Firefight at Yechon: Courage and Racism in the Korean War
- Author: Charles M. Bussey
- Language: English
- Subject: War History
- Genre: Non-fiction
- Publisher: Brassey's
- Publication date: 1991
- Publication place: United States
- Media type: Paperback
- Pages: 264
- ISBN: 0-0803-7448-4
- OCLC: 48399158
- Dewey Decimal: 951.904/23 21
- LC Class: DS921.6 .B87 2002

= Firefight at Yechon =

Autobiography by Charles M. Bussey

Firefight at Yechon: Courage and Racism in the Korean War, is an autobiography by Charles M. Bussey.

Bussey joined the Tuskegee Airmen, an all-black air unit, which protected Allied bombers on missions over Europe during World War II in over North Africa, Italy and finally Germany.

Bussey later served as an Army officer in the Korean war.

On July 20, 1950, Bussey was returning to his 77th Engineer Combat Company with mail from the states for one of his platoons, when he came across a dozen "lollygagagging" (resting) army truck drivers. Bussey heard fighting in the town ahead, in which Bassey states his company was supposed to provide back up support. He climbed a nearby hill. A kilometer to the rear of the vehicle column he spotted a large body of white-clad Koreans coming toward them.

Bussey ordered the drivers to unload the two machine guns and ammunition in their trucks and drag them to the top of the hill.

I watched the group of farmer-soldiers coming ever closer and reckoned that farmers scatter and run if you send a long burst of machine-gun fire over their heads, but soldiers flatten out like quail and await orders from their leader...I sent a burst from the .50 caliber machine gun dangerously close above the heads of the approaching group...True to the form of soldiers, they flattened into the paddy as the bullets flew past them...Bullets raked and chewed them up mercilessly...The advancing column was under tight observation from somewhere on the mountain because large mortar rounds started...overhead. I was knicked by a fragment. the gunner on the .30 caliber machine gunner was hit badly, and his assistant was killed. The enemy mortar was accurate. The shells were bursting about twenty to forty feet overhead, showering us with shell fragments. And we were now drawing small-arms fire from the rice paddies below...I chopped the North Korean troops to pieces...I was ashamed of the slaughter before me, but this was my job, my duty, and my responsibility. I stayed with it until not one white rag was left intact.
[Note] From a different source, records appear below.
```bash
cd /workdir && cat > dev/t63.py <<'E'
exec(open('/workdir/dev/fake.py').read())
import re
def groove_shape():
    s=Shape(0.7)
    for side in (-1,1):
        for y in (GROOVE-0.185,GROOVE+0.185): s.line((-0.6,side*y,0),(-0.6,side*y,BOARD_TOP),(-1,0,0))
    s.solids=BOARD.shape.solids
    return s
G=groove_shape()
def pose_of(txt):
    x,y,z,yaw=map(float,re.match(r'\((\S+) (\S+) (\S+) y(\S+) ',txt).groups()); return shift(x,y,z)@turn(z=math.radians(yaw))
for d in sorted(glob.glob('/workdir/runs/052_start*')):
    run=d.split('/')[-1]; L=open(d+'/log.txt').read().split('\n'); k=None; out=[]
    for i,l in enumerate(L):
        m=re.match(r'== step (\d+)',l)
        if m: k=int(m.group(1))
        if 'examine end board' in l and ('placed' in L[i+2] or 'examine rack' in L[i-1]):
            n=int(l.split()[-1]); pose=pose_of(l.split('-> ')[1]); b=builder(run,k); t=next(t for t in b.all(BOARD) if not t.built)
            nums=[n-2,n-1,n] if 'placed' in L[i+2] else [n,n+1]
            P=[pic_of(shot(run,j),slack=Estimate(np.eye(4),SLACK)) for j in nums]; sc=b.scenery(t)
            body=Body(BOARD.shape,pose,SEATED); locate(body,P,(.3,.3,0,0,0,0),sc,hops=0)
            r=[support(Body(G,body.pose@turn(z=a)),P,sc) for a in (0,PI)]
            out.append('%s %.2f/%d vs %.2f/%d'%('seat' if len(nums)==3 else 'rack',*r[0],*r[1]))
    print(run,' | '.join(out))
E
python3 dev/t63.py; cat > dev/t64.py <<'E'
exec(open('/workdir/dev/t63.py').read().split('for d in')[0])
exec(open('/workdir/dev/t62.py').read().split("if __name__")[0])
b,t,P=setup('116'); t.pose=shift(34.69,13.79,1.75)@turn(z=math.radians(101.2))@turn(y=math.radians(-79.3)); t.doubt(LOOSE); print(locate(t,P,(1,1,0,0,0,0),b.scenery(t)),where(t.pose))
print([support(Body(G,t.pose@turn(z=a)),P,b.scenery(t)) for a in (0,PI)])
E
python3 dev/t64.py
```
The enemy unit was destroyed. Bussey's group was given credit for killing 258 enemy soldiers in the battle. A day after United States forces occupied Yechon, an Associated Press reporter filed a story about the entire battle and said it was "the first sizable ground victory in the Korean war".

Bussey stated that he was denied the Medal of Honor in the battle because a racist white officer, Lt. Col. John T. Corley, felt the nation's highest medal for valor should only be awarded to a black man posthumously.

Thirty-nine years after the conflict, Bussey could not pinpoint the mass grave site of the dead North Korean soldiers and local civilians could not recall anything about the incident.

The Washington Post states that "prejudiced Army historians later insisted, against the evidence...[the Battle of Yechon]...never really happened".